Monday, May 16, 2016

Chart Talk {05.16.16}

Friday the 13th proved unlucky for stocks.  Lets take a look for our proxy for the S&P 500, its ETF SPY.  Chart is from TradingView.com. {Annotations to the chart are mine.} The numbers below correspond to the same numbers found in red on the chart.  In terms of orientation you are looking at a chart of SPY going back to February, 2014.  It is showing the well  defined trading range the index and by representation the overall market as it has developed since then.  On the S&P 500 the green horizontal line at the top represents ultimate resistance, a level that stocks have been so far unable to clear during this period and the red line at the bottom is support.  That is red represents an area where buyers have turned up each time the market has traded down to that region.  The other horizontal lines  colored blue and orange represent by our work secondary levels of support and resistance.



1.  As usual we'll focus on the fact that SPY once again was unable to clear the bar that's the resistance we've seen form between roughly 208-212 on the index and shaded in yellow on the chart.  By our way of looking at this there's now been twelve times since late 2014 when the markets entered this zone and been unable to trade higher.  The index is trading right now at the same prices first seen back in mid-November, 2014.  It is also now trading below that green downward sloping trendline {1a}which started from the market highs about a year ago now and shows that for the most part the index has continued on a series of lower highs after each market rebound.  The recent rally off of February's lows did violate that trendline,  but as you can see we are again trading again below it.

2.  SPY has now entered into what we define as a secondary level of support and resistance with resistance around 208 and marked by that light blue line and support represented by the licker orange line around 201.  Clues as to future market direction will come by how the market reacts to each of these.  

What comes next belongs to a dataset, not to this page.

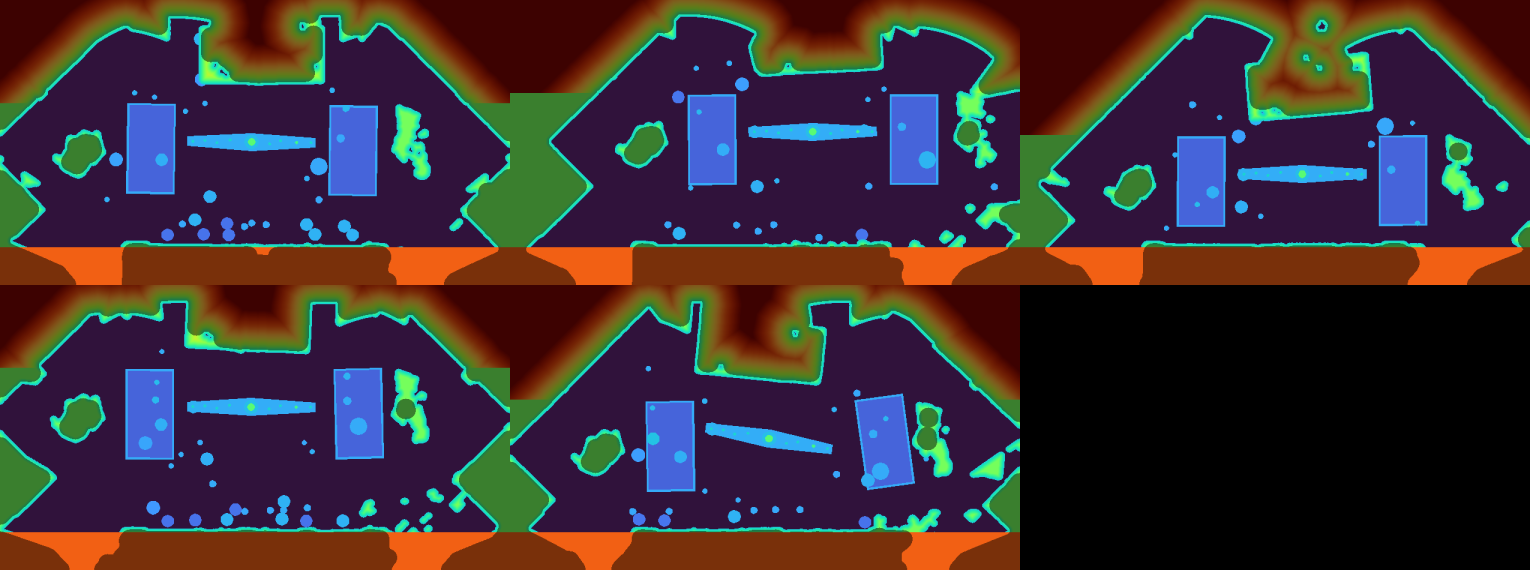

3.  Keep an eye out for that upward sloping red line marked as 3. on the chart.  That is a trendline dating back to the market lows in 2009.  We breached that line briefly back in February for the first time since the bull market started in 2009 only to promptly turn around and trade higher. However, that line keeps trading up as the market trends sideways and at some point it will bump into current prices unless we start to trend higher.  Traders pay attention to these things so I think it's important that investors at least know what others are watching.  Traders are at some point likely to pay attention to a possible intersection between the green line at 1a and the red line represented by 3.

Market has been working off its overbought condition.  Probability suggests that a few more weeks of this choppy action could set the stage for a classic summer rally if the same trading patterns continue.

*Long ETFs related to the S*P 500 in client and personal accounts although conditions can change at any time without notice.